Adjusted OIBDA excludes the net gain or loss on asset disposals and loss on impairment of
assets (if any), in order to show operating results on a more comparable basis from period to
period. U.S. Cellular does not intend to imply that any of such amounts that are excluded are
non-recurring, infrequent or unusual and, accordingly, they may be incurred in the future.
Cash flows from operating activities in 2011 were $987.9 million, an increase of $153.5 million from 2010.
Significant changes included the following:
Adjusted OIBDA, as shown in the table above, increased by $69.3 million primarily due to an increase
in operating income. See discussion in the ‘‘Results of Operations’’ for factors that affected operating
income.
Income tax refunds, net of $54.4 million were recorded in 2011 compared to income tax payments, net
of $53.1 million in 2010 resulting in a $107.5 million year-over-year increase in cash flows. Tax refunds
of $35.0 million and $21.0 million were received in March and September 2011, respectively, related to
the 2010 tax year. U.S. Cellular incurred a federal net operating loss in 2011 attributed to 100% bonus
depreciation applicable to qualified capital expenditures. U.S. Cellular’s future federal income tax
liabilities associated with the current benefits being realized from bonus depreciation are accrued as a
component of Net deferred income tax liability (noncurrent) in the Consolidated Balance Sheet. U.S.
Cellular expects federal income tax payments to substantially increase and remain at a higher level for
several years as the amount of U.S. Cellular’s federal tax depreciation deduction substantially
decreases as a result of having accelerated depreciation into prior years. This expectation assumes
that federal bonus depreciation provisions are not enacted in future periods. To the extent further
federal bonus depreciation provisions are enacted, this expectation will change.

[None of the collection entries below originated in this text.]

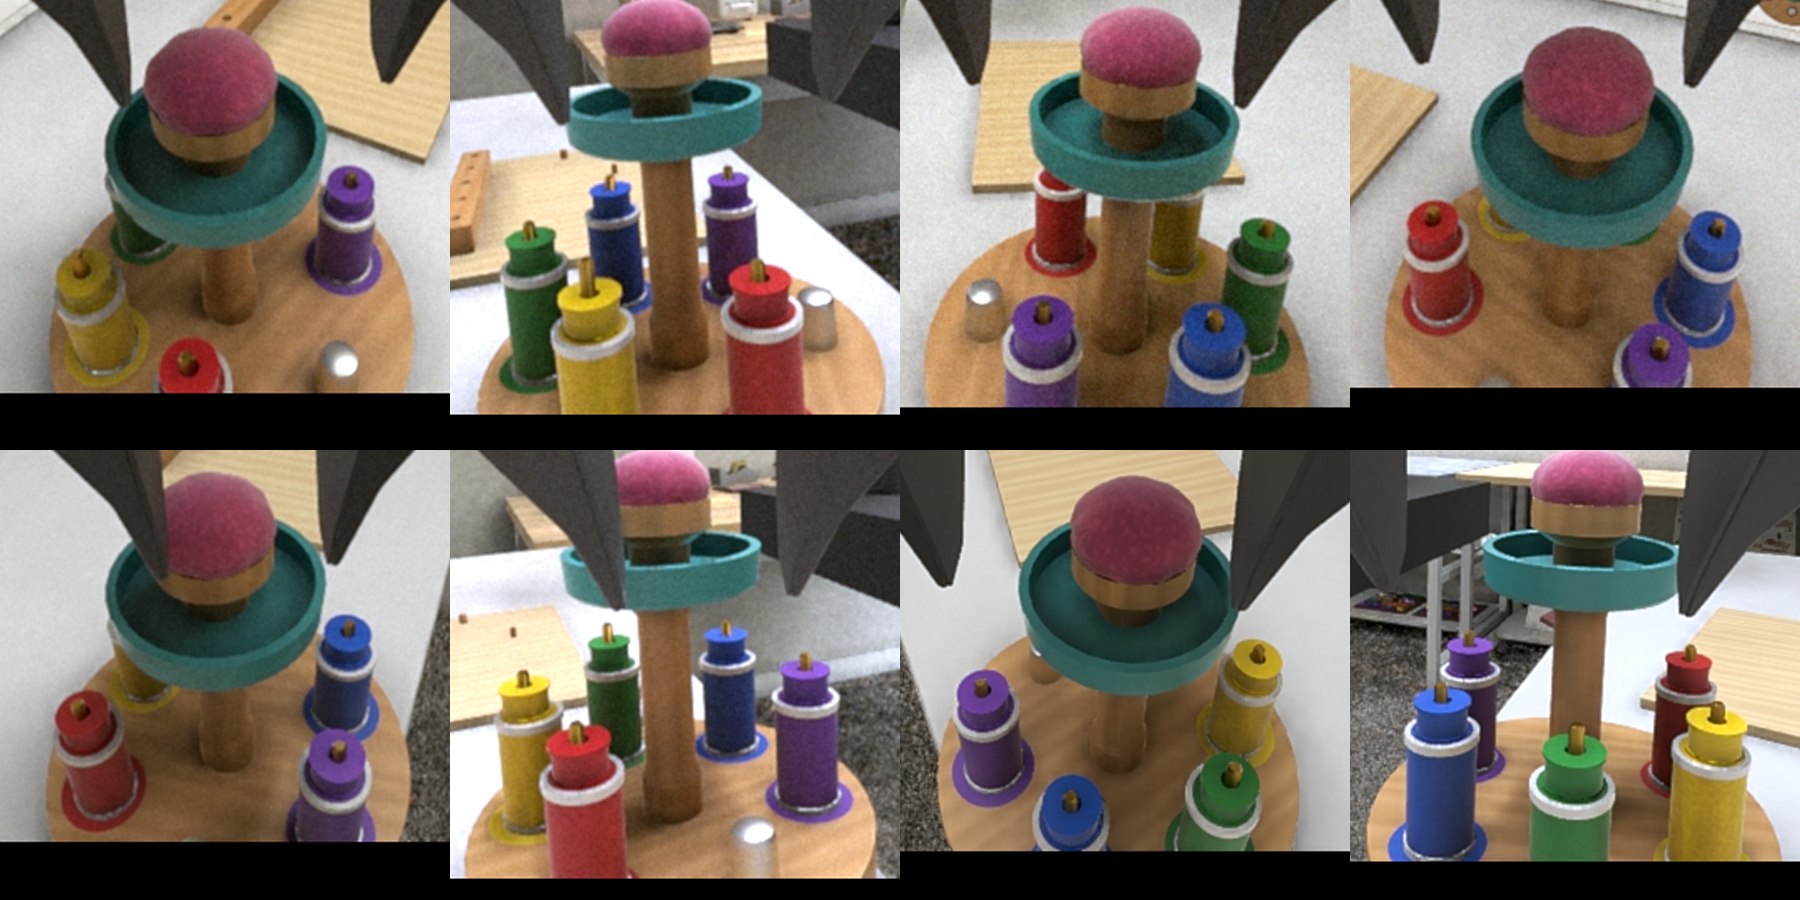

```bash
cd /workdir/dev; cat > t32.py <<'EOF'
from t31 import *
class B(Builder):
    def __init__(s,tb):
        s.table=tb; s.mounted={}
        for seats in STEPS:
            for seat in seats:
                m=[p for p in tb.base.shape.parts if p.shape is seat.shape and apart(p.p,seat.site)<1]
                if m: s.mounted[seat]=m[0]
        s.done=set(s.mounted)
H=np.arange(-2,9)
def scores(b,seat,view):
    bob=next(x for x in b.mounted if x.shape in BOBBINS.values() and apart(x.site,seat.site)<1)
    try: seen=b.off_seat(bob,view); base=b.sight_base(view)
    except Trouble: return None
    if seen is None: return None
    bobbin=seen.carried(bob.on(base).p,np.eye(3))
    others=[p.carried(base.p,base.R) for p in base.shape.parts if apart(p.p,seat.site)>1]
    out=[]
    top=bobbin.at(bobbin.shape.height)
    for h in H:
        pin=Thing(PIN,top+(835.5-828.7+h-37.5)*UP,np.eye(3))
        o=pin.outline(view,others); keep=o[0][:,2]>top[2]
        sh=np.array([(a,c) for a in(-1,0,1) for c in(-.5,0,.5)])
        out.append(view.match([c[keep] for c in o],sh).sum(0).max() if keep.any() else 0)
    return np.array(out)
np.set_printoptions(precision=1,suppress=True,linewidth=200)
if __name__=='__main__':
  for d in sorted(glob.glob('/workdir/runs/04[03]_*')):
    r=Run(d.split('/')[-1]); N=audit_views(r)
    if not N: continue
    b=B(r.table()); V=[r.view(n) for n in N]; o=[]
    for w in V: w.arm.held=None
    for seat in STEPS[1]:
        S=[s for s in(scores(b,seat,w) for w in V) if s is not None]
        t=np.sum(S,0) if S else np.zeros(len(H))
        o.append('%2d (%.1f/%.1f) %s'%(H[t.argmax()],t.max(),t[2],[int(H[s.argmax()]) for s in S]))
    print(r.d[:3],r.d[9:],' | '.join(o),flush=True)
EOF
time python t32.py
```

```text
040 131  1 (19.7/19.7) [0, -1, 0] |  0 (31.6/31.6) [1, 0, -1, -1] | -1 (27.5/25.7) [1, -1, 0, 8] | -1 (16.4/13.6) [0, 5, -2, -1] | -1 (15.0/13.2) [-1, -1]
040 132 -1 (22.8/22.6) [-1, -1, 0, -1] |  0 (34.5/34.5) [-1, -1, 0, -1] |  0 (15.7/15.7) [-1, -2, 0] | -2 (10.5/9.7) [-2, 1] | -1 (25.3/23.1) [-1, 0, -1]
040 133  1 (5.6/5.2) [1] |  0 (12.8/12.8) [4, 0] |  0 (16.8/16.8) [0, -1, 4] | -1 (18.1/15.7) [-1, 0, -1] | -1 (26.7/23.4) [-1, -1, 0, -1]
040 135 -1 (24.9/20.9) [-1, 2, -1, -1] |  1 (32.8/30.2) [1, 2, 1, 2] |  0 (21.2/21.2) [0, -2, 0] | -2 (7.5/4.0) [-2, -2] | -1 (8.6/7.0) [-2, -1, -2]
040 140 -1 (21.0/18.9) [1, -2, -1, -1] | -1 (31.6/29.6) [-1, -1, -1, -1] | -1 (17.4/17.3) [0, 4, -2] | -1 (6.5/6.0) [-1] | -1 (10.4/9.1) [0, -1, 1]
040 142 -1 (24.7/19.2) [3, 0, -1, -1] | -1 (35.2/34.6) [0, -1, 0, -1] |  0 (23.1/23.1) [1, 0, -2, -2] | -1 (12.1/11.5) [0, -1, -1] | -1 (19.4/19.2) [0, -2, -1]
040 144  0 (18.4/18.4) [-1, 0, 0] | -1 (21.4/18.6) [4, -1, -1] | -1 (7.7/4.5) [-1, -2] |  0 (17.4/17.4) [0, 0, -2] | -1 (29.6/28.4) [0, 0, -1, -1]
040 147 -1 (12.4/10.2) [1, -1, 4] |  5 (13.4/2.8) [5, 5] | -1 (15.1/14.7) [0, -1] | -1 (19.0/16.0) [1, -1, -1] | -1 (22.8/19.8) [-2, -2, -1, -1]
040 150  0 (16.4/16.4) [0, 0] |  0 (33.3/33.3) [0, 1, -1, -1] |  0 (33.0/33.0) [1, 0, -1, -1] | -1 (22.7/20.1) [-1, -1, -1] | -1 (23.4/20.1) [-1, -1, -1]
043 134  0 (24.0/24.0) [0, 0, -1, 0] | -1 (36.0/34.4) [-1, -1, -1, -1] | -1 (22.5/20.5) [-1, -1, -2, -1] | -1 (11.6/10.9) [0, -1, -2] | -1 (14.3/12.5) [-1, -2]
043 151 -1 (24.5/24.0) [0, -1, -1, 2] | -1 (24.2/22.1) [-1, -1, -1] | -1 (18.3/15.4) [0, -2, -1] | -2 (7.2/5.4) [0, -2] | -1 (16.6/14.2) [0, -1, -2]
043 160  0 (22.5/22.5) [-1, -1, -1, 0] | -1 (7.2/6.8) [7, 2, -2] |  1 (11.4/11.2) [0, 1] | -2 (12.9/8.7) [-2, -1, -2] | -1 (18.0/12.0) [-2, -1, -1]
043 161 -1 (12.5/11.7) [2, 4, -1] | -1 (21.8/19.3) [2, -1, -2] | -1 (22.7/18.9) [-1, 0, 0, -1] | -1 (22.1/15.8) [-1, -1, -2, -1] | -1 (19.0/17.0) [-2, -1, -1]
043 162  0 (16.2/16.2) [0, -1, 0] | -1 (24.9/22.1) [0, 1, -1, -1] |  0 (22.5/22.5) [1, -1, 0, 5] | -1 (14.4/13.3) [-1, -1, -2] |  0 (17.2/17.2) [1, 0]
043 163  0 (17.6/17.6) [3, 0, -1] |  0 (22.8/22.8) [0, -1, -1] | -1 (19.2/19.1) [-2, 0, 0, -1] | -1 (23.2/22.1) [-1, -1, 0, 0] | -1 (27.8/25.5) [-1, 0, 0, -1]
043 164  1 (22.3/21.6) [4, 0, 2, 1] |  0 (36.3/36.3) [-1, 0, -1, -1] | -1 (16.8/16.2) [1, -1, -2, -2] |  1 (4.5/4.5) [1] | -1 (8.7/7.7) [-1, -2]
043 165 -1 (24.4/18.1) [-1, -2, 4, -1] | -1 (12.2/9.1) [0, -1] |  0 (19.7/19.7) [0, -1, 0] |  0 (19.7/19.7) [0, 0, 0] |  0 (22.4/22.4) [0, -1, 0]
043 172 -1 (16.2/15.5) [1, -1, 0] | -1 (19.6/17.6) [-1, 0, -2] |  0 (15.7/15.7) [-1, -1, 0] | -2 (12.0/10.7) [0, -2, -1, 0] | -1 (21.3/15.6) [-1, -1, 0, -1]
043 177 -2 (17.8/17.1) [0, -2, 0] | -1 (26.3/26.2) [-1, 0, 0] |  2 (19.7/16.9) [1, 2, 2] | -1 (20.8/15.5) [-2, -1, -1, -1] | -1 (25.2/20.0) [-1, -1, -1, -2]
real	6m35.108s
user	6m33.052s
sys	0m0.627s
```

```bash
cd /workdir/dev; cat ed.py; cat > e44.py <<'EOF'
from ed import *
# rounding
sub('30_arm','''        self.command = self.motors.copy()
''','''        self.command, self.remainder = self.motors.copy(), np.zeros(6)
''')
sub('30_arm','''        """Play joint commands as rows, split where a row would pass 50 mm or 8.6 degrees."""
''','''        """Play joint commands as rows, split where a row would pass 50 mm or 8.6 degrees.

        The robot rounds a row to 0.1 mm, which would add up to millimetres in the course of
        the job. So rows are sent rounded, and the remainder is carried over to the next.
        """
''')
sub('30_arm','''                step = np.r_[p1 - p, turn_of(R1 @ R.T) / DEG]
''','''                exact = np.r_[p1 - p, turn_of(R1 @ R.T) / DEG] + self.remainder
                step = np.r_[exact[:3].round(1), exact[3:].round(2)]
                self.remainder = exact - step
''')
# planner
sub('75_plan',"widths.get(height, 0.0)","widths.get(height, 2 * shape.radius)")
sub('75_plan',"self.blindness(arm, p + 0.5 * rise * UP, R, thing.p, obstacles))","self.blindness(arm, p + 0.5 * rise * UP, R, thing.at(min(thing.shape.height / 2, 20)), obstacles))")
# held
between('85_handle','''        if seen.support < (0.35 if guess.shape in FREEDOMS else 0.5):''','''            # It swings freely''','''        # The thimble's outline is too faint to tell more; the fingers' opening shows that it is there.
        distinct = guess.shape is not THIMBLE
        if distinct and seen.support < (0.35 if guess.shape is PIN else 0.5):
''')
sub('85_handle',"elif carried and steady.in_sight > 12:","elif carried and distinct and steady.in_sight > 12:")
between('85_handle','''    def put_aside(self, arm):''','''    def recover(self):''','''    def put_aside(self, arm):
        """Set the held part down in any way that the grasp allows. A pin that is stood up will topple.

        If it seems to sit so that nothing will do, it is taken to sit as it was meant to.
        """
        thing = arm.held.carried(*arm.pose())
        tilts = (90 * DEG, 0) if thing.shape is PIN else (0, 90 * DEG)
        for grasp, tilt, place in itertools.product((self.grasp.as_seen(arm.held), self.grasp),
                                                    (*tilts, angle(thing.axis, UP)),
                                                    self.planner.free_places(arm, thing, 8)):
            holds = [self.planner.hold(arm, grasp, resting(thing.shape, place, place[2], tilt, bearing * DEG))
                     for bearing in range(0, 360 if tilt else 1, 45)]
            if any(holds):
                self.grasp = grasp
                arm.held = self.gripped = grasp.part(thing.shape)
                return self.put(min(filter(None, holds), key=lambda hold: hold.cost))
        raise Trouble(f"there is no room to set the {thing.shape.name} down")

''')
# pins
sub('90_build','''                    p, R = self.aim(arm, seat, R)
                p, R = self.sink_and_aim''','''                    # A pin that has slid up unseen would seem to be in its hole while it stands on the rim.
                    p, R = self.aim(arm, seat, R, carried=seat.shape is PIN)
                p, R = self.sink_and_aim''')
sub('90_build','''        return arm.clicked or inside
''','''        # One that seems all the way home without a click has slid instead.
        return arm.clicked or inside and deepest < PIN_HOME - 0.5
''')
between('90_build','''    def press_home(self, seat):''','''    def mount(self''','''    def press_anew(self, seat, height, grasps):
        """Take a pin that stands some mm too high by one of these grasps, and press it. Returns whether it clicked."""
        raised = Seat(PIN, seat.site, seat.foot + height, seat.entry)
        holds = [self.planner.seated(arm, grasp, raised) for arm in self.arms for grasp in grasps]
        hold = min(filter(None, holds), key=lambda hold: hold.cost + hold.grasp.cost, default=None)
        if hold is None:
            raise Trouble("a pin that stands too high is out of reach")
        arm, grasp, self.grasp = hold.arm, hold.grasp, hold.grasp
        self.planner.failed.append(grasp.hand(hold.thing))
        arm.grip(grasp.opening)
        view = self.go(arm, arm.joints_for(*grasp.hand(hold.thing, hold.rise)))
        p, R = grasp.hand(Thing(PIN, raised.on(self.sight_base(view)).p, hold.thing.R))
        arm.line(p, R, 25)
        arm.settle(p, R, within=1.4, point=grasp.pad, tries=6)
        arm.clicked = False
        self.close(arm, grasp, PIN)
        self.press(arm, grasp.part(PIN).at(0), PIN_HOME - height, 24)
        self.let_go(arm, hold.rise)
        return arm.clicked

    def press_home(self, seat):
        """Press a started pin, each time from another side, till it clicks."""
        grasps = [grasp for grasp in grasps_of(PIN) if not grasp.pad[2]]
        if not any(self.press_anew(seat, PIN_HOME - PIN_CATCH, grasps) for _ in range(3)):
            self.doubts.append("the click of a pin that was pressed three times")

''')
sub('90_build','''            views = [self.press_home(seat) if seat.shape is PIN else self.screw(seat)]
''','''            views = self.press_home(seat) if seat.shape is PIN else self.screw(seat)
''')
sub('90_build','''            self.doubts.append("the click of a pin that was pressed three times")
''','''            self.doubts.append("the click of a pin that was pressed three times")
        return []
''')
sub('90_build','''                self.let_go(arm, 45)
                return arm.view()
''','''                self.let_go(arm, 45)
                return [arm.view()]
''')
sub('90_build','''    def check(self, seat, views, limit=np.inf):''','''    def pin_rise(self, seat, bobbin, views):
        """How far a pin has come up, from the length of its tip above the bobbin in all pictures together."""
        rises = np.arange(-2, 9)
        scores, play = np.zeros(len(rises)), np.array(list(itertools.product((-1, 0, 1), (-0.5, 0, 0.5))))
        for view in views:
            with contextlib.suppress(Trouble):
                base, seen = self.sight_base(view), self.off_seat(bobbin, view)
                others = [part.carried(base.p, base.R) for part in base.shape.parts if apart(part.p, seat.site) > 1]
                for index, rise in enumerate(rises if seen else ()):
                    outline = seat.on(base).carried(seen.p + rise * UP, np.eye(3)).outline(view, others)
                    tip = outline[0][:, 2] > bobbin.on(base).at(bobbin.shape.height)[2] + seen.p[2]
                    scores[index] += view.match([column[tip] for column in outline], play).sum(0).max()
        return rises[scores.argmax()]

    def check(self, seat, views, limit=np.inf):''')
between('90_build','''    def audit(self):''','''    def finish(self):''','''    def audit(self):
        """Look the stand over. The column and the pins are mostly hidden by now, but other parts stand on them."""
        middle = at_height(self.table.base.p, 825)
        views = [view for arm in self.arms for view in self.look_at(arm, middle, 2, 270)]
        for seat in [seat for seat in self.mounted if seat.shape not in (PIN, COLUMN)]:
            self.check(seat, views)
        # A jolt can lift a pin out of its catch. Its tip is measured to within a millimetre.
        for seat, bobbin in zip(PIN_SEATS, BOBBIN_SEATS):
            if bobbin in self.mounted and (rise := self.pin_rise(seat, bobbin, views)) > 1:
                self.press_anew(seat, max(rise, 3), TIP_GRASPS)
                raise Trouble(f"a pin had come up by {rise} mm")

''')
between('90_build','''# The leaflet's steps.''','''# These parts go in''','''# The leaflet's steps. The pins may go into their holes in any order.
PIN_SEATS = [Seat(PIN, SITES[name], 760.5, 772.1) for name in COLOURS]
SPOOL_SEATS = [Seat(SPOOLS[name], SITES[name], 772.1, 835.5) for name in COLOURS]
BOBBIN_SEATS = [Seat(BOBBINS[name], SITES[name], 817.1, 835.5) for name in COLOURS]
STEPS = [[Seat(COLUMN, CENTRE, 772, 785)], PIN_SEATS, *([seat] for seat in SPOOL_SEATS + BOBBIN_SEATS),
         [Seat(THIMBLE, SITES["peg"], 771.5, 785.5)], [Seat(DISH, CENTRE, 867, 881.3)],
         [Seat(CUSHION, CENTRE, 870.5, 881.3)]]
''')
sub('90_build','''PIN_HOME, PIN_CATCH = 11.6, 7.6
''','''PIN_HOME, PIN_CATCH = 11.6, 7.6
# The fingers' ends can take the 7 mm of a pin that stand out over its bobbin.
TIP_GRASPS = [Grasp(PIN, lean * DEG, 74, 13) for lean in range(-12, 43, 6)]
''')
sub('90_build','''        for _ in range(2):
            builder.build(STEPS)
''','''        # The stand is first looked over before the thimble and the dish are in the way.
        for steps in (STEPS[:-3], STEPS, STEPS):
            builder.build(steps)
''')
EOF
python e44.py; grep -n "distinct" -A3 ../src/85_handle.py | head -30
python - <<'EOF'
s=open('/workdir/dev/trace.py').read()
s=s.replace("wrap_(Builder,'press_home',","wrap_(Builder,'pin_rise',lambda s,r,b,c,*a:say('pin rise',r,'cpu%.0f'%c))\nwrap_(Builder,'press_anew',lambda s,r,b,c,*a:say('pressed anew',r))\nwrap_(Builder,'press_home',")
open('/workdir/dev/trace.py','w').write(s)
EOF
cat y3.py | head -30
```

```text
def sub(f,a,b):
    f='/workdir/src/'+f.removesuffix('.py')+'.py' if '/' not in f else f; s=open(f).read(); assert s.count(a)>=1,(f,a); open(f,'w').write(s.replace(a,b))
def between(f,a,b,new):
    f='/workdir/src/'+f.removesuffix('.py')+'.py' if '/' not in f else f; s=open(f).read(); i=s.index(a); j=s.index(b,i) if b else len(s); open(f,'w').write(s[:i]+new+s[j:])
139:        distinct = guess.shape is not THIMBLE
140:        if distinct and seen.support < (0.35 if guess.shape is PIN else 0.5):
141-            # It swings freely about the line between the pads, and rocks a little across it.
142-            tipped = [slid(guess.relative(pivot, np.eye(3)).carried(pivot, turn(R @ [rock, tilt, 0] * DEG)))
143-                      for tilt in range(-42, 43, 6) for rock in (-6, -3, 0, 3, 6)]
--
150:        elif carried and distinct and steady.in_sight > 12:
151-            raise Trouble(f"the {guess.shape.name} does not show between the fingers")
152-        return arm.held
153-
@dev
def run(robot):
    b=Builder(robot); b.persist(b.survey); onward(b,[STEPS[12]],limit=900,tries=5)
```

Changes in Inventory required $14.6 million in 2011 and provided $40.3 million in 2010, resulting in a
$54.9 million decrease in cash flows. This change was primarily due to higher inventory levels and a
change in inventory mix resulting in a higher cost per unit.
Changes in Accounts payable provided $29.8 million in 2011 and required $56.5 million in 2010,
causing a year-over-year increase in cash flows of $86.3 million. Changes in Accounts payable were
primarily driven by payment timing differences related to network equipment and device purchases.
Changes in Customer deposits and deferred revenues provided $34.9 million and $6.2 million in 2011
and 2010, respectively, resulting in a year-over-year increase in cash flows of $28.7 million. This
change was primarily driven by deferred revenues related to the loyalty reward program.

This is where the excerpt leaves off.